Los tres cerditos indignados se rebelan en la granja

Érase una vez tres cerditos que vivían indignados porque  les habían quitado las casas el banco tras haber ejecutado su hipoteca. De los tres cerditos solamente trabajaba uno. Los otros dos habían sido incluidos en un ERE aunque su empresa daba beneficios y los directivos habían cobrado bonus millonarios.
Así que los tres cerditos debían construirse su propia cabaña ideológica donde refugiarse del ataque del lobo de los mercados. El más pequeño de todos era impetuoso y se pasaba el día twiteando. Había dejado de estudiar para trabajar en la construcción porque se ganaba mucho dinero y luego trabajó también de camarero en Benidorm porque sus padres lo habían enviado de pequeño a Londrés dos semanas y sabía algo de ingles. Sin embargo nunca se había preocupado demasiado de eso que llaman "la granja.
El cerdito mediano era un poco más mayor, leía el periódico a diario y andaba enterado de casi todo. A veces conversaba en tertulias improvisadas con otros cerditos indignados sobre la  necesidad de un cambio social en la granja y el bipartidismo que compartían lobos y zorros. Los zorros se habían establecido hace tiempo y siendo peligrosos no lo eran del todo. Solamente atacaban a veces y lo hacían de manera astuta pero sin ser muy voraces. Los lobos,  sin embargo, eran voraces y siempre querían más. Atacaban continuamente. Nunca se daban por vencidos. Exigian rescates al banco central de lobos para curar las heridas de los ejemplares que más arriesgaban en su caza.

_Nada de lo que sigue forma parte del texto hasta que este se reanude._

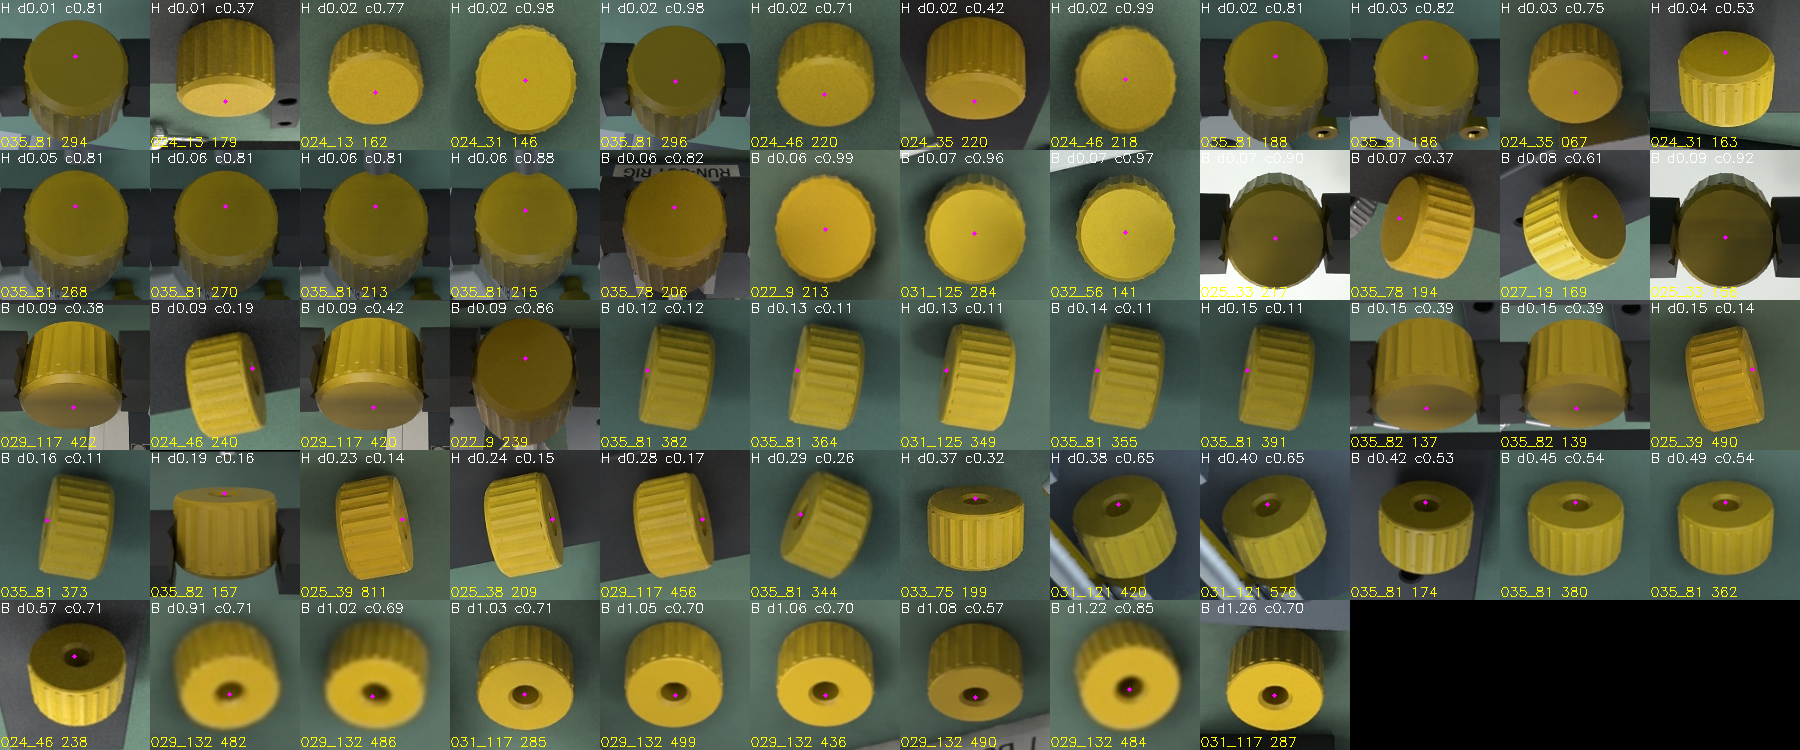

El tercer cerdito era un cerdito implicado en la gestión de la granja. Trataba de que estuviera lo más limpia posible porque era su parcela de responsabilidad. Cada día la limpiaba y recogía lo que los demás habian dejado por el medio y se esforzaba en guardar comida durante la primavera y el verano para tener algo que comer en invierno.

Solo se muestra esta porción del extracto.